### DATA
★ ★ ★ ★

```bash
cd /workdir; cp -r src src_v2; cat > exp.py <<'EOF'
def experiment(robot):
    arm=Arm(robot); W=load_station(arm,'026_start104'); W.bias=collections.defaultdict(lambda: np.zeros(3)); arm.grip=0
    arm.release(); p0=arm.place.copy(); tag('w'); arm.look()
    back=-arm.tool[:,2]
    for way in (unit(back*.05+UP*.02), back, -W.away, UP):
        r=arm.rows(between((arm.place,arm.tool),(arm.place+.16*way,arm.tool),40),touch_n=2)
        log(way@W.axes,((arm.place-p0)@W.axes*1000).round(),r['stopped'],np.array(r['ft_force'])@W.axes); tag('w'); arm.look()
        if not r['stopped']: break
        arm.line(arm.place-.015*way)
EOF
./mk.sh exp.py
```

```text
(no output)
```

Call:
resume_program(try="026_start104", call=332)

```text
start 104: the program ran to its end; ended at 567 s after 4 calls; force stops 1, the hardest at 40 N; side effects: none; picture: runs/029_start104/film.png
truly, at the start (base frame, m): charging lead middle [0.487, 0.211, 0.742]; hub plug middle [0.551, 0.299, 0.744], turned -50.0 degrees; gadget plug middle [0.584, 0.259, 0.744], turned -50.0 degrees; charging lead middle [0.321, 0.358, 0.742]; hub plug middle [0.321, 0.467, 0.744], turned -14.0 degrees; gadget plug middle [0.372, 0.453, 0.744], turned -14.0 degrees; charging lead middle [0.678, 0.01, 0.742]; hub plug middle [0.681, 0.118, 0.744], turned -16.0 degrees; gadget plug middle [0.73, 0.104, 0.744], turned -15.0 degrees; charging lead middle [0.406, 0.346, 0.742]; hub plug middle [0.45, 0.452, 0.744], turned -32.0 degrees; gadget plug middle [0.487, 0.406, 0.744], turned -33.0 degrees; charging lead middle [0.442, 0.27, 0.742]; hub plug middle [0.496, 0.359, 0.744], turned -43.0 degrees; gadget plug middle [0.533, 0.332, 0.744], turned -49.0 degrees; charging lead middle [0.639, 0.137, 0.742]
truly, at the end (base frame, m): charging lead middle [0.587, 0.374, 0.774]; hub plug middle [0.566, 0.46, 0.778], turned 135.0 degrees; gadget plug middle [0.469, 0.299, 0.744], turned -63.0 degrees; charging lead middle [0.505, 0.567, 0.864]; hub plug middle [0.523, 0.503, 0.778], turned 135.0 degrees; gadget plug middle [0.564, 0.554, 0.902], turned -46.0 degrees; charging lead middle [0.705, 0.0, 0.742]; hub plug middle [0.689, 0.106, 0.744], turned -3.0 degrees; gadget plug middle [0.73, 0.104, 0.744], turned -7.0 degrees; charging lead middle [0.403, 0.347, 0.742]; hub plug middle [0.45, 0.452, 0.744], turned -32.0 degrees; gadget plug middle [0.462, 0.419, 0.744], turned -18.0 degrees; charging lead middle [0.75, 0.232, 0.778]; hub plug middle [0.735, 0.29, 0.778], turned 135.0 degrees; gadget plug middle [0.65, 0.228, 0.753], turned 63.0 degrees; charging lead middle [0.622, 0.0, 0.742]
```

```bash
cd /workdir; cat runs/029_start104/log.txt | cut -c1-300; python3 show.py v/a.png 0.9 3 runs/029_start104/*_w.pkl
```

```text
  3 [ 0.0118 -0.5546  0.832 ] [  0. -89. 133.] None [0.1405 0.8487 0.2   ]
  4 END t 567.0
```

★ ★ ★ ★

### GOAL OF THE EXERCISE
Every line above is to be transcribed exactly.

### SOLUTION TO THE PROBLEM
```bash
cd /workdir; cp -r src src_v2; cat > exp.py <<'EOF'
def experiment(robot):
    arm=Arm(robot); W=load_station(arm,'026_start104'); W.bias=collections.defaultdict(lambda: np.zeros(3)); arm.grip=0
    arm.release(); p0=arm.place.copy(); tag('w'); arm.look()
    back=-arm.tool[:,2]
    for way in (unit(back*.05+UP*.02), back, -W.away, UP):
        r=arm.rows(between((arm.place,arm.tool),(arm.place+.16*way,arm.tool),40),touch_n=2)
        log(way@W.axes,((arm.place-p0)@W.axes*1000).round(),r['stopped'],np.array(r['ft_force'])@W.axes); tag('w'); arm.look()
        if not r['stopped']: break
        arm.line(arm.place-.015*way)
EOF
./mk.sh exp.py
```

```text
(no output)
```

Call:
resume_program(try="026_start104", call=332)

```text
start 104: the program ran to its end; ended at 567 s after 4 calls; force stops 1, the hardest at 40 N; side effects: none; picture: runs/029_start104/film.png
truly, at the start (base frame, m): charging lead middle [0.487, 0.211, 0.742]; hub plug middle [0.551, 0.299, 0.744], turned -50.0 degrees; gadget plug middle [0.584, 0.259, 0.744], turned -50.0 degrees; charging lead middle [0.321, 0.358, 0.742]; hub plug middle [0.321, 0.467, 0.744], turned -14.0 degrees; gadget plug middle [0.372, 0.453, 0.744], turned -14.0 degrees; charging lead middle [0.678, 0.01, 0.742]; hub plug middle [0.681, 0.118, 0.744], turned -16.0 degrees; gadget plug middle [0.73, 0.104, 0.744], turned -15.0 degrees; charging lead middle [0.406, 0.346, 0.742]; hub plug middle [0.45, 0.452, 0.744], turned -32.0 degrees; gadget plug middle [0.487, 0.406, 0.744], turned -33.0 degrees; charging lead middle [0.442, 0.27, 0.742]; hub plug middle [0.496, 0.359, 0.744], turned -43.0 degrees; gadget plug middle [0.533, 0.332, 0.744], turned -49.0 degrees; charging lead middle [0.639, 0.137, 0.742]
truly, at the end (base frame, m): charging lead middle [0.587, 0.374, 0.774]; hub plug middle [0.566, 0.46, 0.778], turned 135.0 degrees; gadget plug middle [0.469, 0.299, 0.744], turned -63.0 degrees; charging lead middle [0.505, 0.567, 0.864]; hub plug middle [0.523, 0.503, 0.778], turned 135.0 degrees; gadget plug middle [0.564, 0.554, 0.902], turned -46.0 degrees; charging lead middle [0.705, 0.0, 0.742]; hub plug middle [0.689, 0.106, 0.744], turned -3.0 degrees; gadget plug middle [0.73, 0.104, 0.744], turned -7.0 degrees; charging lead middle [0.403, 0.347, 0.742]; hub plug middle [0.45, 0.452, 0.744], turned -32.0 degrees; gadget plug middle [0.462, 0.419, 0.744], turned -18.0 degrees; charging lead middle [0.75, 0.232, 0.778]; hub plug middle [0.735, 0.29, 0.778], turned 135.0 degrees; gadget plug middle [0.65, 0.228, 0.753], turned 63.0 degrees; charging lead middle [0.622, 0.0, 0.742]
```

```bash
cd /workdir; cat runs/029_start104/log.txt | cut -c1-300; python3 show.py v/a.png 0.9 3 runs/029_start104/*_w.pkl
```

```text
  3 [ 0.0118 -0.5546  0.832 ] [  0. -89. 133.] None [0.1405 0.8487 0.2   ]
  4 END t 567.0
```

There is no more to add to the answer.